Когда Ли вернулась на работу, нужно было привыкнуть к этому. Она очень нервничала, когда нужно было оставлять Шарлиз, но так же нервничала из-за возвращения в офис. После того, как она ушла в длительный отпуск по уходу за ребенком, ее жизнь вращалась вокруг разговоров про сыпь от подгузников и о детях, которые в состоянии проспать всю ночь. Шарлиз была не из таких. Хотя больше всего Ли волновало интеллектуальное развитие нашей малышки.

Но в тот первый день, когда Ли вернулась на работу, когда она надела свою форменную юбку-карандаш и блузку с V-образным вырезом, взяла свой портфель в одну руку, а Шарлиз в другую, я был полностью поражен женщиной, которой она стала. Оставив Шарлиз в группе дневного пребывания, она нацепила улыбку и отправилась завоевывать юридический мир. Я гордился ею. И даже больше этого, когда она сказала мне, что дождалась десяти тридцати, чтобы позвонить в садик и проверить Шарлиз. Я не осмелился упомянуть тот первый час, когда она названивала мне почти плача от волнения. Но мы пережили этот первый день и все последующие тоже.
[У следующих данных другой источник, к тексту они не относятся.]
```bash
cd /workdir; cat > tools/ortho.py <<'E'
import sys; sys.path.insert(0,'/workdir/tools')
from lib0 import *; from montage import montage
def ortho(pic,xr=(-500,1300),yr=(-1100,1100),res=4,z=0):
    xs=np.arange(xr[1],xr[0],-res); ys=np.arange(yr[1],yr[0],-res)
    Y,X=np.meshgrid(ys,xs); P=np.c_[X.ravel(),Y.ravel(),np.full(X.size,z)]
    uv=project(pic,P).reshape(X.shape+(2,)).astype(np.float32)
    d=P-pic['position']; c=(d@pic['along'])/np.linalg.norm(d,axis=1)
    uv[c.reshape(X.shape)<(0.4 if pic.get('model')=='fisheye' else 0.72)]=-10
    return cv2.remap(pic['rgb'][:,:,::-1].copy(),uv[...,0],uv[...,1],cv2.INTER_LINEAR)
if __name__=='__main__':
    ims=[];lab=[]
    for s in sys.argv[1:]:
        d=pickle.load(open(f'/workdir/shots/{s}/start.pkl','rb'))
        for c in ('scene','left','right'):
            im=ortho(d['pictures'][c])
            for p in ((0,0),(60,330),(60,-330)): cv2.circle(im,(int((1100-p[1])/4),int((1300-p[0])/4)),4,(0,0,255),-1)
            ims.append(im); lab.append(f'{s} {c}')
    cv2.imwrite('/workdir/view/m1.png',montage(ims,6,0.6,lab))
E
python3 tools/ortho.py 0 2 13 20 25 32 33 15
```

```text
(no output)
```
Ли пошла укладывать Шарлиз спать двадцать минут назад. Иногда мы с Ли считали минуты до тех пор, пока наша малышка отправится в кровать. Но иногда я сам упрашивал ее остаться еще на пять минут, чтобы поиграть с ней.

Я встал, едва притронувшись к работе, и тихонько прошел в комнату Шарлиз. Дверь была немного приоткрыта, единственный свет был от ее ночника с изображением принцессы. Я приоткрыл дверь пошире, чтобы мне лучше было видно комнату, и увидел еще один пример, доказывающий, что я могу влюбиться в эту женщину еще сильнее. Мне очень повезло, потому что влюбиться — это прекрасно, но влюбиться в своего лучшего друга — это невероятно.

Ли лежала вместе с дочуркой в ее маленькой кроватке; бортики были опущены, чтобы она могла легко выбраться. Шарлиз спала, свернувшись рядом с мамой, а Ли читала ей своим тихим голосом. Волнистые каштановые волосы Шарлиз были убраны с ее закрытых зеленых глазок. Таких же зеленых, как и у меня. И, возможно, она и переняла это от меня, и мой цвет кожи тоже, но Шарлиз выглядела точно, как мамочка. Она была красавицей.

Несколько лет назад я и представить не мог таким свое будущее. Но теперь я бы не смог представить что-то другое. Хотя это не совсем правда. Есть кое-что, что я хотел бы изменить. Я уже говорил об этом Ли, но она только закатывала глаза. Но сейчас, наблюдая за тем, как она поглаживает пальцами кожу на своем плоском животе, я понимал, что мои слова засели глубже, чем она хотела показать.

Еще один ребенок.

Мы с Ли были единственными детьми, а я не хотел этого для Шарлиз. Я хотел, чтобы у нее был хотя бы один брат или сестра, с кем можно было играть и делиться игрушками. Когда я сказал об этом Ли, она сказала мне забыть об этом на какое-то время. Но теперь, наблюдая за тем, как она поглаживает живот, я думал, а не пришло ли это время?

И это подтолкнуло меня к еще одной детали, которую я хотел бы изменить. Ее безымянный пальчик был все еще без кольца. Я уже начал разрабатывать план, но Ли прервала мои размышления о кольце и предложении, когда заметила, что я стою, прислонившись к двери, и улыбаюсь. Она тихо и аккуратно выбралась из кроватки и направилась ко мне.

— Наконец-то, — сказала она, закрывая за собой дверь.

— Сколько историй ей понадобилось на этот раз? — спросил я, обнимая Ли за плечи.

— Четыре. Я пыталась сказать ей, что чем быстрее она заснет, тем быстрее настанет завтра и ее день с дядей Брайаном. Но она не купилась.

Я засмеялся. Хотя Шарлиз было только два года, на нее уже не действовали подобные фишки. Она уже не поддавалась на наши неубедительные доводы и не давала нам перехитрить ее. Уже не работали даже обещания про дядю Брайана. Это был один из самых больших сюрпризов.

Дядя Брайан.

С того момента, когда Брайан пришел в больницу, чтобы проведать Шарлиз, она вертела ним, как хотела. Я думал, что кричащий ребенок ему не по душе и он будет держаться от нас подальше, но вышло все наоборот. Брайан отказался уходить. Он пошел даже дальше и купил отдельный монитор для видео няни и установил в своей квартире.